Ultimately, the utility of the psychosocial assessment may be in preparedness planning: (1) identifying patients who will require more attention post MCS with reminders to keep appointments and follow medical instructions; and (2) identifying patients at high risk of recidivism to illicit substance use so that preventative mechanisms may be planned pre-MCS (such as alcoholics anonymous or outpatient drug treatment support programs).
In conclusion, the pre-MCS psychosocial assessment by experienced licensed clinical social workers is an integral component of the evaluation process. Those patients deemed high risk are more likely to exhibit harmful nonadherent behaviors post MCS and are more likely to suffer unplanned readmissions.

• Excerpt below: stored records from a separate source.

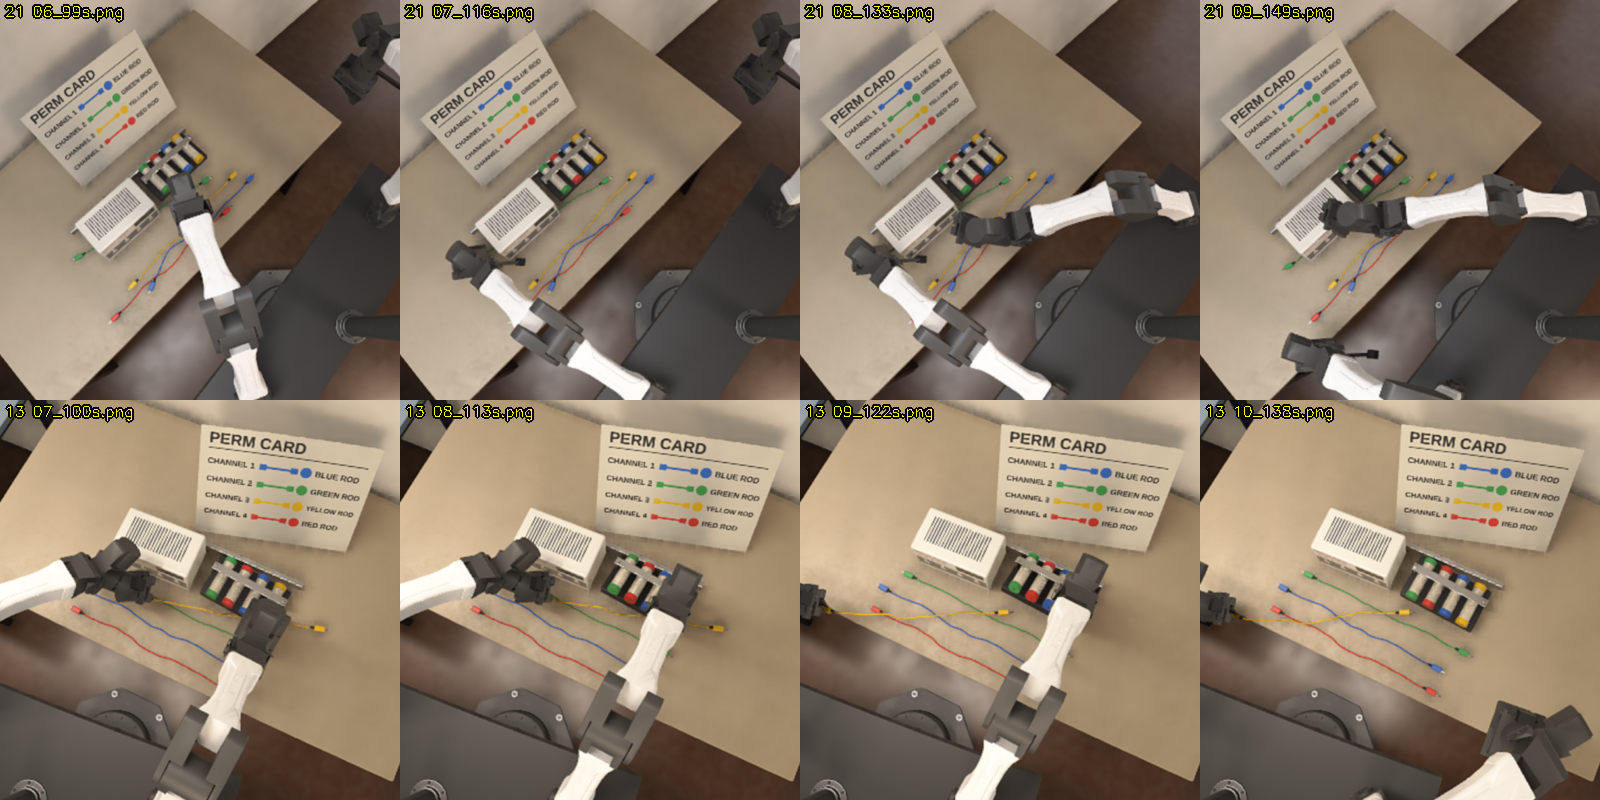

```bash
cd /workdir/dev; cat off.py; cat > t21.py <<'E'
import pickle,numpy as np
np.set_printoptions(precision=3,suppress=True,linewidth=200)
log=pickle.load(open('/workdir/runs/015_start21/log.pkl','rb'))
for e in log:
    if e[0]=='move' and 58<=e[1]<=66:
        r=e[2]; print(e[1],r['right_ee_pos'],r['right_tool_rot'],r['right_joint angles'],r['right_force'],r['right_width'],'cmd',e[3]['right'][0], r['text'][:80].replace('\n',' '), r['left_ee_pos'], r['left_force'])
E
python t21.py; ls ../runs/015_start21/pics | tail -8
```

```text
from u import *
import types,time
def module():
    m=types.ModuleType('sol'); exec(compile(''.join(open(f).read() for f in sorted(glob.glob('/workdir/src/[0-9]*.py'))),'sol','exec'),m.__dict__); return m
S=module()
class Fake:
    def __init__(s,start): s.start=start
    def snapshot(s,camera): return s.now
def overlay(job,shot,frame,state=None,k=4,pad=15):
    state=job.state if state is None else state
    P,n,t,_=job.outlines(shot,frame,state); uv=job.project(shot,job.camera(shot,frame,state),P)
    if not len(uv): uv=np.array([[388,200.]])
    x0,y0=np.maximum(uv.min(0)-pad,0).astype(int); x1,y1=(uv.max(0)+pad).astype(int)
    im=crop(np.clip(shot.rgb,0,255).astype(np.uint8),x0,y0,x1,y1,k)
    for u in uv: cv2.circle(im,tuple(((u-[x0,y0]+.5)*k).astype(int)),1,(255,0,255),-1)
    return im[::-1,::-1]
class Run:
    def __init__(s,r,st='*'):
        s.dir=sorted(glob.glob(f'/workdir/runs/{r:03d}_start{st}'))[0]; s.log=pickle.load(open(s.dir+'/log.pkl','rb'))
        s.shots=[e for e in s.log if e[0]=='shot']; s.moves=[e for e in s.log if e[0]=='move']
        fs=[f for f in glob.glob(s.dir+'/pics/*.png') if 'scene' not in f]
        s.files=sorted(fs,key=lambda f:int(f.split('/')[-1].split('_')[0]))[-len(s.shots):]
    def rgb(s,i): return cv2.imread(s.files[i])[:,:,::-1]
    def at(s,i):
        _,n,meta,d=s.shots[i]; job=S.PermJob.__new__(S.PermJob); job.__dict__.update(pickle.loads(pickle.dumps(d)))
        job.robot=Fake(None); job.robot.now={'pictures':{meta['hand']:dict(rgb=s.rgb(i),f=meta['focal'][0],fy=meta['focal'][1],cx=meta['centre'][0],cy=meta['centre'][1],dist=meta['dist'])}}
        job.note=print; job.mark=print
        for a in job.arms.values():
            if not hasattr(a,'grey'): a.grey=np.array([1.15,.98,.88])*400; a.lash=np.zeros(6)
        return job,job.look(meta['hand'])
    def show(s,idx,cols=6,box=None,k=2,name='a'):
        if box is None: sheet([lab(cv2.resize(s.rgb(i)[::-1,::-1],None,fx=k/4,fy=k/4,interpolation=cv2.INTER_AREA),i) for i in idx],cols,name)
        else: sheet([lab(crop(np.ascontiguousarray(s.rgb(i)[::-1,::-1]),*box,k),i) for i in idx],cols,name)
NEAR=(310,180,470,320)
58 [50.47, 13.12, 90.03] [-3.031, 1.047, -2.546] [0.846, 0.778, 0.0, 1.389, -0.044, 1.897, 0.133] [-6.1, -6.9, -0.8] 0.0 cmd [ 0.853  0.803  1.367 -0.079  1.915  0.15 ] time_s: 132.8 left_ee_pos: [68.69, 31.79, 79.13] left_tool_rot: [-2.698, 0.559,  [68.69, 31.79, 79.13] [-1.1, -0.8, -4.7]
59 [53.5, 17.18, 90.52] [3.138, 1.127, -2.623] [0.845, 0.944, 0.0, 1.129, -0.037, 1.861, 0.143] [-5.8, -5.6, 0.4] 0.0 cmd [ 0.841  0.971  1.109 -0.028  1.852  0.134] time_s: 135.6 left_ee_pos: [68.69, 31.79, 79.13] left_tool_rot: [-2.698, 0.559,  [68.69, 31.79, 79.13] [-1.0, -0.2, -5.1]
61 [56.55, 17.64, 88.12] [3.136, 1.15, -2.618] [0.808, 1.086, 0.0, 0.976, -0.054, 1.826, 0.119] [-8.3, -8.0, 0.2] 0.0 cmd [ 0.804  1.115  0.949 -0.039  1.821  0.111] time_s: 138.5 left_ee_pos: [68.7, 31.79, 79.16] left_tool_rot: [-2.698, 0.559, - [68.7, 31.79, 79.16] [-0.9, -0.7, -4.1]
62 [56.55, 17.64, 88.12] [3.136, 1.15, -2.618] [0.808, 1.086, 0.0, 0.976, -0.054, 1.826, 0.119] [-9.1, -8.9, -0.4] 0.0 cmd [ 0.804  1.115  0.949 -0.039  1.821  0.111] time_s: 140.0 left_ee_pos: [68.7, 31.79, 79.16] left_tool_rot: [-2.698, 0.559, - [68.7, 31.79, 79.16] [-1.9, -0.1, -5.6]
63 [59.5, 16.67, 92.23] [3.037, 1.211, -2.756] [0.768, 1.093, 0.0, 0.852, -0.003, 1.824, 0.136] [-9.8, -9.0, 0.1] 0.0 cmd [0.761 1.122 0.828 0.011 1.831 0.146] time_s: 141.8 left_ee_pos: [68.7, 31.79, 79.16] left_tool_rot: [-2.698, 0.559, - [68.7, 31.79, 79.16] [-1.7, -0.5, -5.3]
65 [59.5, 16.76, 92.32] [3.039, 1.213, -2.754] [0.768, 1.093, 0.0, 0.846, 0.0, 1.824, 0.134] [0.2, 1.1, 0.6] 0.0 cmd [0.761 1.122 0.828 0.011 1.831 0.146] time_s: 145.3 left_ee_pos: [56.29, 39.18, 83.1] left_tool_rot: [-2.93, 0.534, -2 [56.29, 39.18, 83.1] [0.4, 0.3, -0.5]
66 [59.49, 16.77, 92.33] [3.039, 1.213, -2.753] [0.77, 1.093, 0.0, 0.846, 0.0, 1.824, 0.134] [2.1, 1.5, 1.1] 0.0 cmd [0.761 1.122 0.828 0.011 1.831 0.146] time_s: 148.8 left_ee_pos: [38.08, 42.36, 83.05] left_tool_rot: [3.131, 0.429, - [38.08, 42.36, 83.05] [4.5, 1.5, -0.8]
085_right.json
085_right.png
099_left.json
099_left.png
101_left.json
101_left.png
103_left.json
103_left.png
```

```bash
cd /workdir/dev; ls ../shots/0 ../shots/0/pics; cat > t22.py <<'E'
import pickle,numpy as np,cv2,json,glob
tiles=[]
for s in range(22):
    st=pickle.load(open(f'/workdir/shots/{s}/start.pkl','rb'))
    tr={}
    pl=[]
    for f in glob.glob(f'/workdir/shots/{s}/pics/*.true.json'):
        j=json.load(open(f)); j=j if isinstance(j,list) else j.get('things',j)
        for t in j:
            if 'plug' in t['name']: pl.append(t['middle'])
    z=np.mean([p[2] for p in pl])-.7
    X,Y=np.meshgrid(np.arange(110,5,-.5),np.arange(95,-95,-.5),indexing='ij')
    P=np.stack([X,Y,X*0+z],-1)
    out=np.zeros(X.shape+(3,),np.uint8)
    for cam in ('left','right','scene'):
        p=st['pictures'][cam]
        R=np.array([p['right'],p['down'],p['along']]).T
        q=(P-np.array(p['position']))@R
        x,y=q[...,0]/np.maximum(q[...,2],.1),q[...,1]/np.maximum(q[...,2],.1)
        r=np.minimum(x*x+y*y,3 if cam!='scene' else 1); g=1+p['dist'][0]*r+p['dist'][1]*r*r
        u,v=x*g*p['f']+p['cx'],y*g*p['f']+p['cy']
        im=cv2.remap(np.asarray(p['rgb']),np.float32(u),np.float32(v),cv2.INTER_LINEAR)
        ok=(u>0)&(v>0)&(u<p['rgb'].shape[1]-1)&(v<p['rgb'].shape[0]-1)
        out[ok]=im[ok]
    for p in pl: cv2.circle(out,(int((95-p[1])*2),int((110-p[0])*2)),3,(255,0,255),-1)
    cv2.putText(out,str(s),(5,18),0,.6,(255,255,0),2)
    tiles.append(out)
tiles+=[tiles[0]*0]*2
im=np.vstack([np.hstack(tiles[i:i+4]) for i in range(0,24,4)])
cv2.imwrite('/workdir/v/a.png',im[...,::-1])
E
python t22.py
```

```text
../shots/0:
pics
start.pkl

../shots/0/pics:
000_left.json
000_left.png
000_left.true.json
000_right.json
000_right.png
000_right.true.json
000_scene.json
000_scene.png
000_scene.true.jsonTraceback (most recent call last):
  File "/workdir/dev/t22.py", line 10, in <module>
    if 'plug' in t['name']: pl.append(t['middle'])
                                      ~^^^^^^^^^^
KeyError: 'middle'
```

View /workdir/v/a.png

Thus, when evaluating end-stage HF patients for MCS implantation, the potential for future nonadherence and burden to the patients, caregivers, and healthcare system must be recognized and factors into the complex decision-making process.
Supplementary Material
Biographies
Meet the Authors

Jaime D. Moriguchi, MD is Medical Director of the Mechanical Circulatory Support Program at the Cedars-Sinai Heart Institute. After earning his bachelor’s degree at Stanford University, Dr. Moriguchi went on to earn his medical degree at the David Geffen School of Medicine at the University of California, Los Angeles (UCLA). He completed his internship and residency, serving as chief resident, and completed a cardiology fellowship also at UCLA. Prior to joining Cedars-Sinai, Dr. Moriguchi was Co-Director of the Clinical Heart Failure Program and Medical Director of the Mechanical Circulatory Support Program at the UCLA Medical Center. Dr. Moriguchi has published more than 93 articles on a wide variety of subjects related to cardiac disease, cardiac transplantation, and heart failure. These articles have been published in the Journal of Heart and Lung Transplantation as well as other peer-reviewed publications. He has co-authored six book chapters on heart transplantation, has authored over 161 research abstracts and lectures regularly on mechanical circulatory support.

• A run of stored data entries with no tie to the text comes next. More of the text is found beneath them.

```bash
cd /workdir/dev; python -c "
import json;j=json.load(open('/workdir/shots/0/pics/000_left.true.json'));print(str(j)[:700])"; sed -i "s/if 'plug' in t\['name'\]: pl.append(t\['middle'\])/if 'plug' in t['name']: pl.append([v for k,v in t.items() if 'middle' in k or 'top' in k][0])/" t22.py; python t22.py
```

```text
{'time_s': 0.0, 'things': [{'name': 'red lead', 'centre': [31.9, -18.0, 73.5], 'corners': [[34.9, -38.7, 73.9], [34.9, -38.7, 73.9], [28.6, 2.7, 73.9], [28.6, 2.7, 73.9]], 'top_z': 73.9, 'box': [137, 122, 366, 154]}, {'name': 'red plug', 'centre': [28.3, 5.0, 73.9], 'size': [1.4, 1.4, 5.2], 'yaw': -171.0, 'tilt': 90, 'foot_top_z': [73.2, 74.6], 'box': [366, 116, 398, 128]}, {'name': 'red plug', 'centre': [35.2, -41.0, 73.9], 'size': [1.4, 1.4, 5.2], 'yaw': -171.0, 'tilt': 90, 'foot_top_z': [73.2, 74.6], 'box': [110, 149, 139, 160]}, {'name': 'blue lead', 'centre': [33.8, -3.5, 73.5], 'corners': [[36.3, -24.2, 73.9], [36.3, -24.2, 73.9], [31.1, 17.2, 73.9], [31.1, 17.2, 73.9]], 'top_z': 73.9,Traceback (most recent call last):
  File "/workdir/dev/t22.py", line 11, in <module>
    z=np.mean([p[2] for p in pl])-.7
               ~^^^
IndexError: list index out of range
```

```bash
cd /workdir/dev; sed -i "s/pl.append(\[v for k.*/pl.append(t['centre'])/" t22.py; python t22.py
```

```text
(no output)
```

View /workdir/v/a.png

Michelle Kittleson is Professor of Medicine at Cedars-Sinai, Director of Education in Heart Failure and Transplantation, and Director of Heart Failure Research at the Smidt Heart Institute. She graduated from Harvard College and received her medical degree from Yale University. She completed residency training at Brigham and Women’s Hospital and cardiology fellowship at Johns Hopkins, where she also received a PhD in Clinical Investigation. Dr. Kittleson is Deputy Editor of the Journal of Heart and Lung Transplantation, on Guideline Writing Committees for the American College of Cardiology/American Heart Association and is the Co-Editor-in-Chief for the American College of Cardiology Heart Failure Self-Assessment Program. Her essays have appeared in New England Journal of Medicine, Annals of Internal Medicine, and JAMA Cardiology and her poems have been published in JAMA and Annals of Internal Medicine.
Footnotes
Disclosure: The authors have no conflicts of interest or sources of funding to report.